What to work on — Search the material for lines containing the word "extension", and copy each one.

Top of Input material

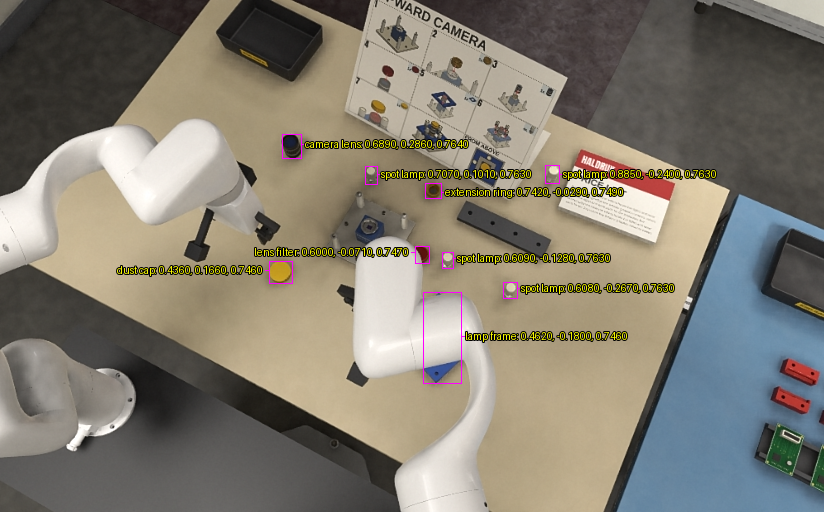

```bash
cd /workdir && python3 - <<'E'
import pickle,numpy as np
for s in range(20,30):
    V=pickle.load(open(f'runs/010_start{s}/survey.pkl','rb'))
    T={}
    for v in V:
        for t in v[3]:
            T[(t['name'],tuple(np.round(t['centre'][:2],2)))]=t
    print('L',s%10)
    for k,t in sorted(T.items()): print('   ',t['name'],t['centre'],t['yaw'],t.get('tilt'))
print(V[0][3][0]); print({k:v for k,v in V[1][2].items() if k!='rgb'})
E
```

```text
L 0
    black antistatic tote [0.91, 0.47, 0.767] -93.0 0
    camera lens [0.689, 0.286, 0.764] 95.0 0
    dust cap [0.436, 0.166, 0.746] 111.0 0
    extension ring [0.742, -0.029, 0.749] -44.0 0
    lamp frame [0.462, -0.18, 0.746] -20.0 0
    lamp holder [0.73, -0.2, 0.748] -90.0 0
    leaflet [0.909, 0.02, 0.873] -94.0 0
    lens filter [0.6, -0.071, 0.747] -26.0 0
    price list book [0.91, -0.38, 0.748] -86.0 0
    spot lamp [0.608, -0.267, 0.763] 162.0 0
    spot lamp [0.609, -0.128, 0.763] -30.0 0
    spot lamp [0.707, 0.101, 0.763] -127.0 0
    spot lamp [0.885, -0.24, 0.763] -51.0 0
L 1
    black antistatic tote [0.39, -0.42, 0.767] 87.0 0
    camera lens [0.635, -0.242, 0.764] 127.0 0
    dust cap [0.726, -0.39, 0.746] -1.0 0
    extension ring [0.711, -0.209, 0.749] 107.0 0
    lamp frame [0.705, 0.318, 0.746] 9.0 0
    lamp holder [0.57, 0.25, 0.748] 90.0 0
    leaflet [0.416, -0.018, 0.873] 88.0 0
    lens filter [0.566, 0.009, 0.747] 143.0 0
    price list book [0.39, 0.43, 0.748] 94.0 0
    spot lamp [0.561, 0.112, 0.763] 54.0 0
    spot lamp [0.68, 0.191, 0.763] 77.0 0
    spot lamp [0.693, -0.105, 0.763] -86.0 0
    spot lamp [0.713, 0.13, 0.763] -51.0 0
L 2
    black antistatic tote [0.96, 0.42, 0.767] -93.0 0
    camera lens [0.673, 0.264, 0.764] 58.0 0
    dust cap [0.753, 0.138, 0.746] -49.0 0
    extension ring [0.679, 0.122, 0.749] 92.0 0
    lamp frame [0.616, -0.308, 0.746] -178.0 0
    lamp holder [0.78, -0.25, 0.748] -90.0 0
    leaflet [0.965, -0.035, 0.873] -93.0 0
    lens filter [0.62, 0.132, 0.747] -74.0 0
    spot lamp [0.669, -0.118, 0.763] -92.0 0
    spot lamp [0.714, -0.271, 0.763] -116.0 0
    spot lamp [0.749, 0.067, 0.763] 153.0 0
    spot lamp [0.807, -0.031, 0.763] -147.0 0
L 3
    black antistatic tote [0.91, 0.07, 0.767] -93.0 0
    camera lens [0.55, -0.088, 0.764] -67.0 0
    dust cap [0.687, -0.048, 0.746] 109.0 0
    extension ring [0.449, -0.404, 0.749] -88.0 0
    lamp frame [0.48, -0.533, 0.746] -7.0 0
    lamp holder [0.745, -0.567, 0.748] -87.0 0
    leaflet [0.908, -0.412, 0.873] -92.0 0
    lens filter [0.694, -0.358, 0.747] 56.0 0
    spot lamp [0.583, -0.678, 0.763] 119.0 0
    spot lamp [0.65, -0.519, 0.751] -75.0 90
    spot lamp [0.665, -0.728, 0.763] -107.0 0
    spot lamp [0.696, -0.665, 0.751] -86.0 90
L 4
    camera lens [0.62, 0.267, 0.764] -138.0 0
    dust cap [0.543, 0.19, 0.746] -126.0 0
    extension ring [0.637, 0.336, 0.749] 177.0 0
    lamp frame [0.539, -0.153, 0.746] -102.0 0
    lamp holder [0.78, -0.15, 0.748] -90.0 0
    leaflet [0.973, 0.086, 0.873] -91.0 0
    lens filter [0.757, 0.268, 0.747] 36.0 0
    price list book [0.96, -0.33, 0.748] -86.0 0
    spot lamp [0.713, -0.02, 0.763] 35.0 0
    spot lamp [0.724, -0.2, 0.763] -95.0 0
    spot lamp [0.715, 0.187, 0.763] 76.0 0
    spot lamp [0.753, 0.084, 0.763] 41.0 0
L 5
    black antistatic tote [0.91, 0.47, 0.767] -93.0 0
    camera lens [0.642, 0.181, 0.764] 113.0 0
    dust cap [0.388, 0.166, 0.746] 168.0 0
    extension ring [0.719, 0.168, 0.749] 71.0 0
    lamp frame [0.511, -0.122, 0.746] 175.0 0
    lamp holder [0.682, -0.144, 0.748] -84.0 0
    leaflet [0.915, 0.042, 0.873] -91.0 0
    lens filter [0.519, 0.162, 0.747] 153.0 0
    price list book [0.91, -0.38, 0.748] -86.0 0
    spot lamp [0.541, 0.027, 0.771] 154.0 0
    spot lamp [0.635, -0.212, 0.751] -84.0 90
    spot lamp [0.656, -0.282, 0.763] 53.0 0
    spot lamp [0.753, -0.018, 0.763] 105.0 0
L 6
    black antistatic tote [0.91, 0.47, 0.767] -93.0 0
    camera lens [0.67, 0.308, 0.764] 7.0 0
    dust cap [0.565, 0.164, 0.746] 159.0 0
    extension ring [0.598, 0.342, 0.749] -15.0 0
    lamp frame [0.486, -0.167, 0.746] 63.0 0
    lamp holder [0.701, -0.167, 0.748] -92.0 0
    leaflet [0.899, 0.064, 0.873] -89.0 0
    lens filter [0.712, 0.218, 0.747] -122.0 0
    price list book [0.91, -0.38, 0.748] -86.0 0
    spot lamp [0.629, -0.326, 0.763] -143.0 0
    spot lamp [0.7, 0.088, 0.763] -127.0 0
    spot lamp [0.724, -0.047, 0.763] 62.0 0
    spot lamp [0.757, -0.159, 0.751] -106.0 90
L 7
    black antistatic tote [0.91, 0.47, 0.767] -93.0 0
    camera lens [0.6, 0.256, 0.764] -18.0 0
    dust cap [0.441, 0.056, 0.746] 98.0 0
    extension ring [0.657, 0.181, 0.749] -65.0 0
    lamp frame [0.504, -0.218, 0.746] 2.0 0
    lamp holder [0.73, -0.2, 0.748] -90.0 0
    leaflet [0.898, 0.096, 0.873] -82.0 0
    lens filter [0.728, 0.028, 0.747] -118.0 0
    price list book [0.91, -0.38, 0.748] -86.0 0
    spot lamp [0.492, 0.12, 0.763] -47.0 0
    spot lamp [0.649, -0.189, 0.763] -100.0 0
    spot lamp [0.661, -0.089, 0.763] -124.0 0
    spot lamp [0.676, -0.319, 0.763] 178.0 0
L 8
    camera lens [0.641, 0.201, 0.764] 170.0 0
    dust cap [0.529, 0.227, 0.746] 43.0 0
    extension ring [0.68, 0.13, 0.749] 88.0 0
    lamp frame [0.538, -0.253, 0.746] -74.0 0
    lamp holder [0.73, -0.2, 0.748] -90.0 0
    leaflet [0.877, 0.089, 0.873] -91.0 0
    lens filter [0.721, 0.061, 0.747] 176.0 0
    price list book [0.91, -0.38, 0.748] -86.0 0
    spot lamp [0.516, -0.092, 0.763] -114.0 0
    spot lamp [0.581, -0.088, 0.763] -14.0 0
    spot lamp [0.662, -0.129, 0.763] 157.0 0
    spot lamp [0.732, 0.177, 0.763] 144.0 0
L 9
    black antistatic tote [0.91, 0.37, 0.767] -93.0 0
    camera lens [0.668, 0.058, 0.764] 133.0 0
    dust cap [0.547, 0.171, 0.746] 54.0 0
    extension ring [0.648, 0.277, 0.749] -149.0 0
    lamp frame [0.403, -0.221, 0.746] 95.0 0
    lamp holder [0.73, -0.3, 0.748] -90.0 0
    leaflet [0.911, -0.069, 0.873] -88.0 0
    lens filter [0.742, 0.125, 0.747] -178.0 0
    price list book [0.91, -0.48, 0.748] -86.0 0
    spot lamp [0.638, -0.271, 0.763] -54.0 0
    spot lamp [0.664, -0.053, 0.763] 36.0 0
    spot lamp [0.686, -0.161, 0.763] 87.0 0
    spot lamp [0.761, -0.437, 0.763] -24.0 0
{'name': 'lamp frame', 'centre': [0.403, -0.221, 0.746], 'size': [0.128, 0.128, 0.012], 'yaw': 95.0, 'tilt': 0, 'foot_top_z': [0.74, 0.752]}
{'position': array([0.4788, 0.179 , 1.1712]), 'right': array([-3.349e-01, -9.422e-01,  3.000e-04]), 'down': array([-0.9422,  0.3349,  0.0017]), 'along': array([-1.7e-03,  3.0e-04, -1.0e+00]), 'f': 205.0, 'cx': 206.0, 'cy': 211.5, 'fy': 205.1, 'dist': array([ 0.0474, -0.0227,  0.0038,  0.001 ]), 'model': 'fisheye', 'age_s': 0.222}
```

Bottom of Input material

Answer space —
    extension ring [0.742, -0.029, 0.749] -44.0 0
    extension ring [0.711, -0.209, 0.749] 107.0 0
    extension ring [0.679, 0.122, 0.749] 92.0 0
    extension ring [0.449, -0.404, 0.749] -88.0 0
    extension ring [0.637, 0.336, 0.749] 177.0 0
    extension ring [0.719, 0.168, 0.749] 71.0 0
    extension ring [0.598, 0.342, 0.749] -15.0 0
    extension ring [0.657, 0.181, 0.749] -65.0 0
    extension ring [0.68, 0.13, 0.749] 88.0 0
    extension ring [0.648, 0.277, 0.749] -149.0 0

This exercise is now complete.